The hall was crammed to the gills with the great-and-good of musical Dublin, plus the top brass of the sponsor of the AXA Dublin International Piano Competition of 2006, here to cheer on their latest winner as he made his Wigmore debut.

The 26-year-old Romain Descharmes opted for a gentle start, with Ravel's neoclassical Sonatine. He gave the opening movement a warmly expansive tone, letting the music flower with lazy grace. But in the Minuet something was missing: Ravel's art-that-conceals-art depends here on the contrast between wet and dry, pedalled and détaché, but Descharmes pedalled heavily throughout. And though he created novel colourings in the finale, his control was not smooth enough to create the requisite silky effect.

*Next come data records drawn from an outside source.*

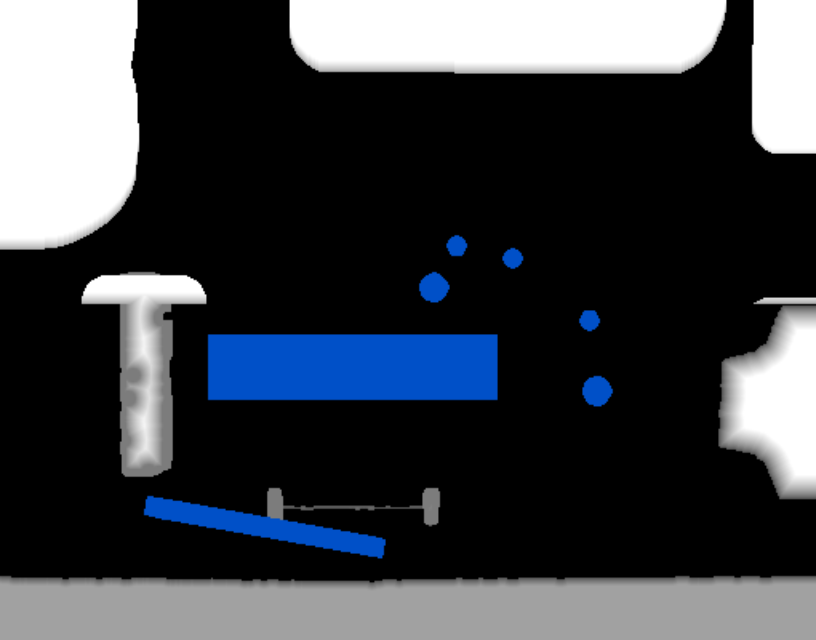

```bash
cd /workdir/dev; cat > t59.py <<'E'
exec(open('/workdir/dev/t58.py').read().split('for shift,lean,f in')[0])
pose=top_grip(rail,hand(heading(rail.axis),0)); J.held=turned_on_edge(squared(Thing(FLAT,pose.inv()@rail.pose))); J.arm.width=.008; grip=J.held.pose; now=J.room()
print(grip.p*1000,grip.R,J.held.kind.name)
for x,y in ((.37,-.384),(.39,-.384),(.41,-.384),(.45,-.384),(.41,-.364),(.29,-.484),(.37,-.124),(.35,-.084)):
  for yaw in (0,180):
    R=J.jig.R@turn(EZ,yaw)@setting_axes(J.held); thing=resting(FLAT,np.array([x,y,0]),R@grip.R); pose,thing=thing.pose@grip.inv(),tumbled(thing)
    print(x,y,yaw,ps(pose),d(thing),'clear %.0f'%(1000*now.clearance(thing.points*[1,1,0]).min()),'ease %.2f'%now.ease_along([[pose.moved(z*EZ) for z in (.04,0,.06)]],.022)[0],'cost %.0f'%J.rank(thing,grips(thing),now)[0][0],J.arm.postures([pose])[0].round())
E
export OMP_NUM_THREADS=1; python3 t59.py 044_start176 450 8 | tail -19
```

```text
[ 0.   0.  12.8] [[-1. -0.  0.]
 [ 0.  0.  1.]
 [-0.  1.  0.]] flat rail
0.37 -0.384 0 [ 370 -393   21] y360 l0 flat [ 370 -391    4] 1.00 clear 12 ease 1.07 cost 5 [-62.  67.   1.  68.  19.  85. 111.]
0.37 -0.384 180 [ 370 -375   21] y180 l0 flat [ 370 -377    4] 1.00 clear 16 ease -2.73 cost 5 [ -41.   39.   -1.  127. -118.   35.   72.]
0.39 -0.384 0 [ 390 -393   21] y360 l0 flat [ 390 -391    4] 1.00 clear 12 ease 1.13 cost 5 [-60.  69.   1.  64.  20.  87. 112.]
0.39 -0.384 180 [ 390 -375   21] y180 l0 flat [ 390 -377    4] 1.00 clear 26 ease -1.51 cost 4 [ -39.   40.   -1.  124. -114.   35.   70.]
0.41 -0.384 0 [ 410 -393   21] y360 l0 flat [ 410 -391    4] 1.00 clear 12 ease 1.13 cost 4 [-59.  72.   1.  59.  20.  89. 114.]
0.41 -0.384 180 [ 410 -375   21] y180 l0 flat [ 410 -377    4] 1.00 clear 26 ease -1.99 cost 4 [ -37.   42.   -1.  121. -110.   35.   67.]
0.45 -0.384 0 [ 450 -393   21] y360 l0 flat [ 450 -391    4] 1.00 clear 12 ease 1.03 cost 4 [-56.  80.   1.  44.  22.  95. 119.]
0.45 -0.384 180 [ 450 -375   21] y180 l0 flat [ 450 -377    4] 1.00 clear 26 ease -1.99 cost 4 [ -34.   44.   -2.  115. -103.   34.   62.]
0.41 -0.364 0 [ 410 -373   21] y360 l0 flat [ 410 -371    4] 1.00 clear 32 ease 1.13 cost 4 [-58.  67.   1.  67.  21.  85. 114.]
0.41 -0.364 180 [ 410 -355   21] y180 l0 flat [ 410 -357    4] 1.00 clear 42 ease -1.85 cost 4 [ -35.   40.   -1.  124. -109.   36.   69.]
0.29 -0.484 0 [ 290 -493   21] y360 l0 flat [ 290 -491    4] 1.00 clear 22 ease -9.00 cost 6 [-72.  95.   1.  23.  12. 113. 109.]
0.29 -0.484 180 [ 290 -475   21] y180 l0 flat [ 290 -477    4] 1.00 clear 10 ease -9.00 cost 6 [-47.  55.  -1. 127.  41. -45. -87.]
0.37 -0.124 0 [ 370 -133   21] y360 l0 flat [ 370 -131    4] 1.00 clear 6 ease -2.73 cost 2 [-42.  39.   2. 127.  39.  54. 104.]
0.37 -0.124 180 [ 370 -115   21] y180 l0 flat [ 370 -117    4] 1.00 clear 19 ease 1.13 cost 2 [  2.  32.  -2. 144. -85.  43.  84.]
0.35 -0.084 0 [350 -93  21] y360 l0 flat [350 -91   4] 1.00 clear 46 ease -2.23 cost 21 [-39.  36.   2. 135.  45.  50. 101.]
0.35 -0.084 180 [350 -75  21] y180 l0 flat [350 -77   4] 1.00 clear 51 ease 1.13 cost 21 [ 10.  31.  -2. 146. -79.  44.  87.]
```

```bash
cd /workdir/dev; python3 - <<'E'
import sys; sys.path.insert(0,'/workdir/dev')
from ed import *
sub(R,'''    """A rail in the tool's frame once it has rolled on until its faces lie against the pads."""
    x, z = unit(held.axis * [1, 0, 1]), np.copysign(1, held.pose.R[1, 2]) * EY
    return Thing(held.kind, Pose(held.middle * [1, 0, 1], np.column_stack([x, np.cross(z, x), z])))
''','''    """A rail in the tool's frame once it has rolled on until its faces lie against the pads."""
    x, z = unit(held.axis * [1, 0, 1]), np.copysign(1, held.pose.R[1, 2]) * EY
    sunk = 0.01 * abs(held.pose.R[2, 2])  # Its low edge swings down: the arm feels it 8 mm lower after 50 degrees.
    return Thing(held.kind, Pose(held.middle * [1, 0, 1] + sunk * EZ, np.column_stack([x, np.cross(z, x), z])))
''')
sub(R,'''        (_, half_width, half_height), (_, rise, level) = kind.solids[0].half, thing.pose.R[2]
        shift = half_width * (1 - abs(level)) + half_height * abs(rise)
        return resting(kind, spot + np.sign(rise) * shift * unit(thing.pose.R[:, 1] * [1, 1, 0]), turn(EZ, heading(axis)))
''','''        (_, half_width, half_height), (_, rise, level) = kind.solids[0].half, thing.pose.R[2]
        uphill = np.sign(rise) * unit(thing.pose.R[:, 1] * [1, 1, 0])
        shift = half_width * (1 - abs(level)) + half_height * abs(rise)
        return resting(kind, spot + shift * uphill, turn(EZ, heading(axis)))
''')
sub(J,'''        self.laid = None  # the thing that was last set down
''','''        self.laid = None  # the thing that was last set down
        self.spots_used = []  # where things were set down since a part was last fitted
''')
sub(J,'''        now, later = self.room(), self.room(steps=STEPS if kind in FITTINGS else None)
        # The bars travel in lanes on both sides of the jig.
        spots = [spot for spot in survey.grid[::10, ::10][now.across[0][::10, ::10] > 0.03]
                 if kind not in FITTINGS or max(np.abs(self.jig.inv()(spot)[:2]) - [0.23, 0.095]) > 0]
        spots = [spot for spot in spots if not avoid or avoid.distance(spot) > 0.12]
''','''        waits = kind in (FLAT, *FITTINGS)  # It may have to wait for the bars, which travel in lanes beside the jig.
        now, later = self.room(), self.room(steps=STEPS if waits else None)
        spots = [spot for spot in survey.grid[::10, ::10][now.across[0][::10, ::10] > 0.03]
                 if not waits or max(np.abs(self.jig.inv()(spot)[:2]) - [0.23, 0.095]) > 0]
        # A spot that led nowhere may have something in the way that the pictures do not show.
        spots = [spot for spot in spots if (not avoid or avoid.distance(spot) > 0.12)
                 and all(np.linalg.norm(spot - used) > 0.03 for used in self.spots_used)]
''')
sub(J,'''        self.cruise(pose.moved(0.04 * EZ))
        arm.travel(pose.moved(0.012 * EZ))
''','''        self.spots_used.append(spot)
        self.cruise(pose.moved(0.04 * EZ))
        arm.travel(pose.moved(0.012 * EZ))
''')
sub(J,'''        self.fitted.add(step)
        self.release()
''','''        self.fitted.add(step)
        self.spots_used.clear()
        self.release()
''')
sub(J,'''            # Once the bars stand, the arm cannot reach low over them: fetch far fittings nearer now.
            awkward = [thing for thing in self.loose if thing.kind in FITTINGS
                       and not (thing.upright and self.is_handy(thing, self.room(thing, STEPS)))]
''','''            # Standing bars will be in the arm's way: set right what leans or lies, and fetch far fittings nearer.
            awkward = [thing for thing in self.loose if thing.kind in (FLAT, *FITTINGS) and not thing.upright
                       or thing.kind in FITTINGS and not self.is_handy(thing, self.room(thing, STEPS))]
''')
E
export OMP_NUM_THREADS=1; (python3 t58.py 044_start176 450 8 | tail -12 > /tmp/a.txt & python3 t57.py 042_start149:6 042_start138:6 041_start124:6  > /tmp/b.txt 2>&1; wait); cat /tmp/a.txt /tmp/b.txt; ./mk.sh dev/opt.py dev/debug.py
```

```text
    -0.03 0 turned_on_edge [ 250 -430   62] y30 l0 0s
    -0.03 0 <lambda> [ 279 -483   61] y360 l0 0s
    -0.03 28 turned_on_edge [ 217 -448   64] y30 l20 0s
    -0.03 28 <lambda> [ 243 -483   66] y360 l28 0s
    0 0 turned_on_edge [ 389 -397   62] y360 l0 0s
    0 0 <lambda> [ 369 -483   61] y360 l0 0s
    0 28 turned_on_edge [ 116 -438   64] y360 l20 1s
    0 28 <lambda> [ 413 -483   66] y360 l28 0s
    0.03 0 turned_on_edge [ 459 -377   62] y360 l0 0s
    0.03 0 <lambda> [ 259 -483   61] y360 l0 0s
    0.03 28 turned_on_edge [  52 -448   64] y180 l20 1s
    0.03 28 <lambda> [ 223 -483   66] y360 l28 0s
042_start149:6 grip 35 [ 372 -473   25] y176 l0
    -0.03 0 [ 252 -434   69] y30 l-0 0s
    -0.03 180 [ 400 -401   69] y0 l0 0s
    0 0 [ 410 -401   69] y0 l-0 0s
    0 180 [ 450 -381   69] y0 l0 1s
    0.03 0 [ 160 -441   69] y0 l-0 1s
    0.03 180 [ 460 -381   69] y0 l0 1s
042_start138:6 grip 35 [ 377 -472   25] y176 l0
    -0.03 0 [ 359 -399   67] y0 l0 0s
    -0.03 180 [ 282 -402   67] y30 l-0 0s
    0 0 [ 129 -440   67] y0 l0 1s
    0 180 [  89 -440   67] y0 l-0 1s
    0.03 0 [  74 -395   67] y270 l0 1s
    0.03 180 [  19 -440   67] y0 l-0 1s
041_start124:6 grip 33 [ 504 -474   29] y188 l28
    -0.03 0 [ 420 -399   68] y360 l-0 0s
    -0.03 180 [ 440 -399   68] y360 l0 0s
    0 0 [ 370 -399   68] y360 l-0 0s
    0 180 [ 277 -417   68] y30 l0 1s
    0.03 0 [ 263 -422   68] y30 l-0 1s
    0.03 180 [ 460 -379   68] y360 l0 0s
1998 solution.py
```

Then came Brahms's massive Third Sonata, written when he was just 20. It's a virtuoso piece: here, Descharmes would have to be on his mettle. It begins volcanically, with the keyboard covered in giant crashing leaps, an opening flourish demanding a stonemason's precision: what we got was a wild scramble, ending in a splodge. And so it went on, with Brahms's theatrical mood-changes blunted and blurred. Descharmes could play the notes, his sonorities were vivid and interesting, but he gave no sense of the architecture of the work.

Then came Ravel's Gaspard de la nuit, which pianists shouldn't attempt unless they can handle its technical challenges. Descharmes just about could, but, boy, could we feel the stress. What finally saved the day was a left-field surprise: Frederic Rzewski's extraordinary Winnsboro Cotton Mill Blues.

This American composer is a Marxist Modernist who practises what he preaches, reflecting economic struggle while pushing the piano to hitherto unheard frontiers. Rapidly repeated note-clusters suggested machines punctuating the wall of sound in the mill: these gathered force and momentum until Descharmes was slamming both forearms down on the keyboard. The thunder was dispelled first by a dehumanised boogie, then by a gorgeous Southern blues. Descharmes, who delivered it brilliantly, was now in his element. Way to go.